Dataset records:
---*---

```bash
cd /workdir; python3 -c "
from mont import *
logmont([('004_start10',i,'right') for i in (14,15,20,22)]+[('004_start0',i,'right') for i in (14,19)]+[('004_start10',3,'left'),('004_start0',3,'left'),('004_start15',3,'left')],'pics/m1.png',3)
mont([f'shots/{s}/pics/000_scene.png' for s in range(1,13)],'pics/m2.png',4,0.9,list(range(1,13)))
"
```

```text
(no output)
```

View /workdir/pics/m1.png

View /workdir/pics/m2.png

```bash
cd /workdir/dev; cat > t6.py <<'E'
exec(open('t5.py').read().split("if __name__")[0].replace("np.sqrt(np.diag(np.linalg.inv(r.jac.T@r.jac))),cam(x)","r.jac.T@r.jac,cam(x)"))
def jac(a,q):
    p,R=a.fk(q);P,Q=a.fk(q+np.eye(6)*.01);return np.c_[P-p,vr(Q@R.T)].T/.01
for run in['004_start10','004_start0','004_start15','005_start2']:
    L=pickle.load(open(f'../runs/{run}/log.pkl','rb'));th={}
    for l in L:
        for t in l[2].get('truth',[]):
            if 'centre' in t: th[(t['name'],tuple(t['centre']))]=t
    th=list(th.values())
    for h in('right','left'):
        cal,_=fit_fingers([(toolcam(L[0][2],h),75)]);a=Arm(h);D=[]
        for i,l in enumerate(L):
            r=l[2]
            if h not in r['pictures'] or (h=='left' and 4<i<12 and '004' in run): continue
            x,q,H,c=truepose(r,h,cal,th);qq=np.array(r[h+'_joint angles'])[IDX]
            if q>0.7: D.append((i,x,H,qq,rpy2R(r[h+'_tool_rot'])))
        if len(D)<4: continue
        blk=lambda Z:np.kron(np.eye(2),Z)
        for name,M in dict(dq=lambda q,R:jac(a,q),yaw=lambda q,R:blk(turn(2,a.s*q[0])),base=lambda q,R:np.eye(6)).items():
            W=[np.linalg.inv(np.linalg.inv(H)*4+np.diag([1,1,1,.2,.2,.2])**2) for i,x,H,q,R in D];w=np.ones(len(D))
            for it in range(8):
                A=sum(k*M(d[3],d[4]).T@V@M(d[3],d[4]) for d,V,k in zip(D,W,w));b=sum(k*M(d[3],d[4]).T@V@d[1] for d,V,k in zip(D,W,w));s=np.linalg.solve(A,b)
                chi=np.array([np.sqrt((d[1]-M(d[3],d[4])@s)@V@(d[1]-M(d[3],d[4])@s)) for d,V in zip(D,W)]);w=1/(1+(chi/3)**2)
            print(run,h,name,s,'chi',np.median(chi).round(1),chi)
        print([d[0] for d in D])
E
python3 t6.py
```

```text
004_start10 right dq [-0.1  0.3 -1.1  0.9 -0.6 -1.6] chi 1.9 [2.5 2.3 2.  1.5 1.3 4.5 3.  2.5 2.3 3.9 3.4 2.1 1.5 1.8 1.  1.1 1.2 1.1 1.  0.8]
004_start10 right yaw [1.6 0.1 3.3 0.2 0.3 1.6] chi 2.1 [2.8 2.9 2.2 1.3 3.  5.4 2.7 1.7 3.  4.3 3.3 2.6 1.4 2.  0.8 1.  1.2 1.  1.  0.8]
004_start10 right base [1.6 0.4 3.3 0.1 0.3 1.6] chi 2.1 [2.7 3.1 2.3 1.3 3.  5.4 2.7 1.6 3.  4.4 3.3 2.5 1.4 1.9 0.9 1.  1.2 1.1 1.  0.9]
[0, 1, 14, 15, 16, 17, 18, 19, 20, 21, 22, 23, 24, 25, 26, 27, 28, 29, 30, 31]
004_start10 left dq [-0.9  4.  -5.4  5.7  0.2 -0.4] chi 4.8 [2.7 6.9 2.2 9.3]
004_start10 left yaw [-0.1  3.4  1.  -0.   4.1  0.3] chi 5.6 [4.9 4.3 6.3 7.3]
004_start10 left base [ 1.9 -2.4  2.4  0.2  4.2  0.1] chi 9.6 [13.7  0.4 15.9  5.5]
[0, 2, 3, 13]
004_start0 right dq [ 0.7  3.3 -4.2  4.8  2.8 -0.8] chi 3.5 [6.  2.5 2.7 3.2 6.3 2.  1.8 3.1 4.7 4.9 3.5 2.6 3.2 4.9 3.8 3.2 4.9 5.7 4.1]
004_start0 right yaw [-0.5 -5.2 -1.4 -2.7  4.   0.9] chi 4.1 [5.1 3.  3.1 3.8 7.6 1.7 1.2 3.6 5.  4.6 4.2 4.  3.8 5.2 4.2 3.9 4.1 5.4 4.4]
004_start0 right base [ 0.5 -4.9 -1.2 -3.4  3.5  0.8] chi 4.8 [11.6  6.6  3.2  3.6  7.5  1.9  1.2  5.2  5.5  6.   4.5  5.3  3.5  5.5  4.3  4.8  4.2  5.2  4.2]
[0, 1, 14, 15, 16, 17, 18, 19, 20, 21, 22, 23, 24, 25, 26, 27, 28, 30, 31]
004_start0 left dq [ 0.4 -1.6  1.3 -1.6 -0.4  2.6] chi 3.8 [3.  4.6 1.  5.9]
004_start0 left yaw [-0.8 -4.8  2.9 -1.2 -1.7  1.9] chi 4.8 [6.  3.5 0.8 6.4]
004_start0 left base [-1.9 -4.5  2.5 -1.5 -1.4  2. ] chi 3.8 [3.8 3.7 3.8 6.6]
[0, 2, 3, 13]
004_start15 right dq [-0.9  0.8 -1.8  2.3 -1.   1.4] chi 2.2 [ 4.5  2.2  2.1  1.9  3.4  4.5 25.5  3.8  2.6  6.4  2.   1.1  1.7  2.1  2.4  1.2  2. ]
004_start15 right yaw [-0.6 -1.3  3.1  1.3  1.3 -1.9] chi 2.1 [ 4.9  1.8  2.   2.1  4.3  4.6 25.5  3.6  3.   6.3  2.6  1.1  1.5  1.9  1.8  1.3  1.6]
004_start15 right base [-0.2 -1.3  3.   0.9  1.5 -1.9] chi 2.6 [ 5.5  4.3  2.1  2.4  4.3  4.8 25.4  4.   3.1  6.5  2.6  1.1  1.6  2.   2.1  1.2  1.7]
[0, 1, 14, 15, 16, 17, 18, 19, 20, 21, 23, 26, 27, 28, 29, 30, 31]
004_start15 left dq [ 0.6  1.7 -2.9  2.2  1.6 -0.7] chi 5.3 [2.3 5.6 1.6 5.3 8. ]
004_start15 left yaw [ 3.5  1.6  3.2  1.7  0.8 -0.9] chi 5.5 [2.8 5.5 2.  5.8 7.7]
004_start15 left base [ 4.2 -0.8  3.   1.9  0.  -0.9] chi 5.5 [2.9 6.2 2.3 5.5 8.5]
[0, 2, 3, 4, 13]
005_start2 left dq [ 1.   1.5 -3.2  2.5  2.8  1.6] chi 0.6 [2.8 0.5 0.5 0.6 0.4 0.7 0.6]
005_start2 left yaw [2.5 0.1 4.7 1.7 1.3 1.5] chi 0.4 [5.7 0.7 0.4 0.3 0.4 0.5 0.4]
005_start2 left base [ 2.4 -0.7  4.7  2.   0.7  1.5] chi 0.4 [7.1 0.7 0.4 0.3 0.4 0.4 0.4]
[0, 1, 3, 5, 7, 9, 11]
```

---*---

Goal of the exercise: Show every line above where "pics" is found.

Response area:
logmont([('004_start10',i,'right') for i in (14,15,20,22)]+[('004_start0',i,'right') for i in (14,19)]+[('004_start10',3,'left'),('004_start0',3,'left'),('004_start15',3,'left')],'pics/m1.png',3)
mont([f'shots/{s}/pics/000_scene.png' for s in range(1,13)],'pics/m2.png',4,0.9,list(range(1,13)))
View /workdir/pics/m1.png
View /workdir/pics/m2.png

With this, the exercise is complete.